Y dio una media vuelta con tal horrible expresión de ira, de amenaza y de fuerza, que los más revoltosos se precipitaron unos sobre otros para huir, y algunos cayeron al Sena.

—Señor D’Artagnan —dijo Raúl.

—Sí, ¡voto al diablo! Yo mismo y afortunadamente para vos, según parece, amigo mío. ¡Vamos, aquí! —gritó enderezándose sobre los estribos y levantando el acero para llamar con la voz y con el ademán a los mosqueteros que había dejado atrás en la rapidez de la carrera. ¡A ver! ¡Barred todo eso! ¡Preparen! Apun…

Al oír esta voz deshiciéronse con tal rapidez los grupos del populacho, que D’Artagnan no pudo contener una ruidosa carcajada.

—Gracias, D’Artagnan —dijo Comminges asomando la mitad del cuerpo por la portezuela del coche—, gracias, señor. ¿Tenéis la bondad de decirme vuestro nombre para repetírselo a la reina?

Iba Raúl a contestar; mas D’Artagnan le atajó diciéndole al oído:

—Callad, y dejadme responder:

Y volviéndose a Comminges añadió:

—No perdamos tiempo, salid del coche si podéis y subid a otro.

—¿A cuál?

—Al primero que pase por el Puente Nuevo: los que lo ocupen tendrán a honra prestarle para el servicio del rey.

—¿Quién sabe? —respondió Comminges.

—Vamos, pronto, dentro de cinco minutos tendréis aquí a toda esa canalla armada con mosquetes.

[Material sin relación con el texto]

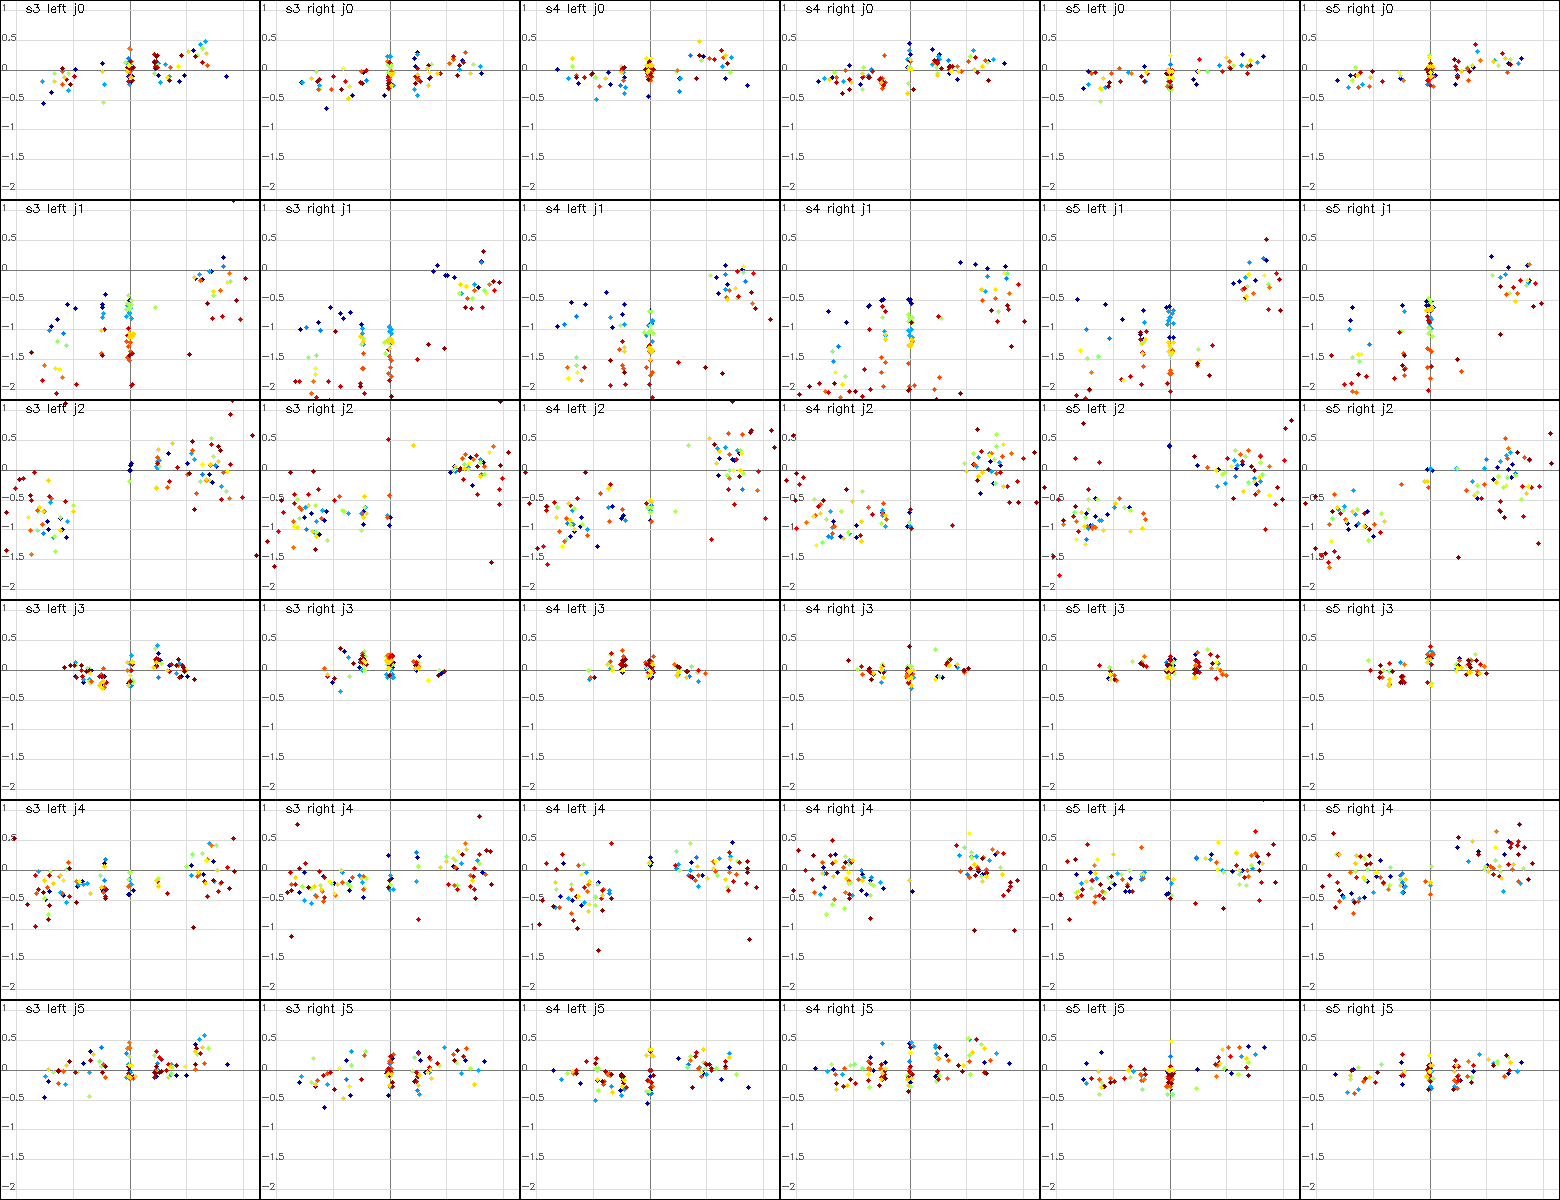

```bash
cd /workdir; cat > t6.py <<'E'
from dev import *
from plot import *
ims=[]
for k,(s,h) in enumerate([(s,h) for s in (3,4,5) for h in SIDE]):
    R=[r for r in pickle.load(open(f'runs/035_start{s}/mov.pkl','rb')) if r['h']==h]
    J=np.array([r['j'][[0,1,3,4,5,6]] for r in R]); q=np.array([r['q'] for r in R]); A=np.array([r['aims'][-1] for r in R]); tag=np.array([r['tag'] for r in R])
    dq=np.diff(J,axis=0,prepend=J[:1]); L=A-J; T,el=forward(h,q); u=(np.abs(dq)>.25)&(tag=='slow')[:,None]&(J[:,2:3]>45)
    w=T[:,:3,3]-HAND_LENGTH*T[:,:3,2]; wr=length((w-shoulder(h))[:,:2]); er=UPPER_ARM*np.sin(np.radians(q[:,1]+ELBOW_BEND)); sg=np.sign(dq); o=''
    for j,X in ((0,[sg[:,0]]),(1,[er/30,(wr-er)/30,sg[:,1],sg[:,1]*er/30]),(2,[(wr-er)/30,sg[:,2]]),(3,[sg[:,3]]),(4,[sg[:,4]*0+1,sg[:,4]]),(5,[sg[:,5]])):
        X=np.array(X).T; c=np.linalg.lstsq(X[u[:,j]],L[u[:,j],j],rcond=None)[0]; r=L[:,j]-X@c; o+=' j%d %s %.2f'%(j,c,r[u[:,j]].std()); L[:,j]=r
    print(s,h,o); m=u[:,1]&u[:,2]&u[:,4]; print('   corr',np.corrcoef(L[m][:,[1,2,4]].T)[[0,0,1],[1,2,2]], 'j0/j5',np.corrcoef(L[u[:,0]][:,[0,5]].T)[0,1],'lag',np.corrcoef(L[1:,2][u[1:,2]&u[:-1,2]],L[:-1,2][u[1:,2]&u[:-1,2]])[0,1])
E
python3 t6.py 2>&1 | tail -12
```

Os matarán, y vuestro prisionero quedará en libertad. Salid. Precisamente ahí viene un carruaje.

Y acercándose al oído de Raúl añadió:

—Cuidado con decir vuestro nombre.

El joven le miró con extrañeza.

—Bien está, allá voy —dijo Comminges—, y si vuelven, despachad.

—Nada de eso —respondió D’Artagnan—, nada de eso, no hay que precipitarse, un tiro que se disparase hoy, costaría muy caro mañana.

Con los cuatro guardias y otros tantos mosqueteros dirigióse Comminges al coche que se acercaba, mandó apearse a los que iban dentro y les condujo hacia el carruaje volcado.

Pero al tratarse de trasladar a Broussel, el pueblo, al ver al que llamaba su libertador, rugió de una manera terrible y se precipitó nuevamente sobre la escolta.

—Idos —dijo D’Artagnan—, os acompañarán diez mosqueteros, y me quedaré con veinte para contener a la multitud: marchaos; no perdáis un minuto. Diez hombres para escoltar al señor de Comminges.

Separáronse diez hombres del piquete, rodearon al nuevo carruaje y partieron al galope.

Al romper la marcha crecieron los gritos: hallábanse entonces apiñados en el muelle y el Puente Nuevo más de diez mil hombres.

Sonaron algunos tiros y fue herido un mosquetero.

—¡A ellos! —gritó D’Artagnan encolerizado.

Y con sus veinte hombres cargó sobre la turba, que retrocedió espantada. Sólo un paisano se quedó quieto con su arcabuz en la mano.

—¡Diantre! —dijo el desconocido—. ¿Tú eres el que quiso asesinarle? Espera.

Y apuntó a D’Artagnan, que se precipitaba sobre él a escape.

D’Artagnan tendióse sobre las crines de su caballo. El hombre hizo fuego y partió de un balazo la pluma del sombrero del oficial.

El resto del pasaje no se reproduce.